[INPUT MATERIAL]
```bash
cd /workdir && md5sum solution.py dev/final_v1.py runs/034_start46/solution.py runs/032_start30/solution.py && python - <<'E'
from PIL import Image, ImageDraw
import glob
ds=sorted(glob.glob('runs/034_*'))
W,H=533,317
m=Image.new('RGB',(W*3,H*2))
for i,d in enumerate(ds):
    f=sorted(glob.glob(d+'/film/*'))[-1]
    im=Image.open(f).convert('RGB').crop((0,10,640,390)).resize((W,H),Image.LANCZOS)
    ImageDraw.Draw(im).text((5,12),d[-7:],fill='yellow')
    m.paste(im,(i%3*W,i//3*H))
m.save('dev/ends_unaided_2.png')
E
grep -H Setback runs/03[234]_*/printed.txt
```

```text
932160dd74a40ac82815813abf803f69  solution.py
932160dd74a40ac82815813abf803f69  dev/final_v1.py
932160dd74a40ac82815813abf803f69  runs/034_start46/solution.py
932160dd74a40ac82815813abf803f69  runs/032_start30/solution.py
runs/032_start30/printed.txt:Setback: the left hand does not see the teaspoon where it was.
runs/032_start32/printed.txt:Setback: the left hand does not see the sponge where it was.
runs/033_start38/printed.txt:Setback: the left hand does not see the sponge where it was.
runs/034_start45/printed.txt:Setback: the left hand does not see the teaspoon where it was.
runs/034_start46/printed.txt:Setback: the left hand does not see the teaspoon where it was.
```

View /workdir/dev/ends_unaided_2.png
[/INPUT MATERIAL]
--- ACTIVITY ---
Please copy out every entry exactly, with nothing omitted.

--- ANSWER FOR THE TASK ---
```bash
cd /workdir && md5sum solution.py dev/final_v1.py runs/034_start46/solution.py runs/032_start30/solution.py && python - <<'E'
from PIL import Image, ImageDraw
import glob
ds=sorted(glob.glob('runs/034_*'))
W,H=533,317
m=Image.new('RGB',(W*3,H*2))
for i,d in enumerate(ds):
    f=sorted(glob.glob(d+'/film/*'))[-1]
    im=Image.open(f).convert('RGB').crop((0,10,640,390)).resize((W,H),Image.LANCZOS)
    ImageDraw.Draw(im).text((5,12),d[-7:],fill='yellow')
    m.paste(im,(i%3*W,i//3*H))
m.save('dev/ends_unaided_2.png')
E
grep -H Setback runs/03[234]_*/printed.txt
```

```text
932160dd74a40ac82815813abf803f69  solution.py
932160dd74a40ac82815813abf803f69  dev/final_v1.py
932160dd74a40ac82815813abf803f69  runs/034_start46/solution.py
932160dd74a40ac82815813abf803f69  runs/032_start30/solution.py
runs/032_start30/printed.txt:Setback: the left hand does not see the teaspoon where it was.
runs/032_start32/printed.txt:Setback: the left hand does not see the sponge where it was.
runs/033_start38/printed.txt:Setback: the left hand does not see the sponge where it was.
runs/034_start45/printed.txt:Setback: the left hand does not see the teaspoon where it was.
runs/034_start46/printed.txt:Setback: the left hand does not see the teaspoon where it was.
```

View /workdir/dev/ends_unaided_2.png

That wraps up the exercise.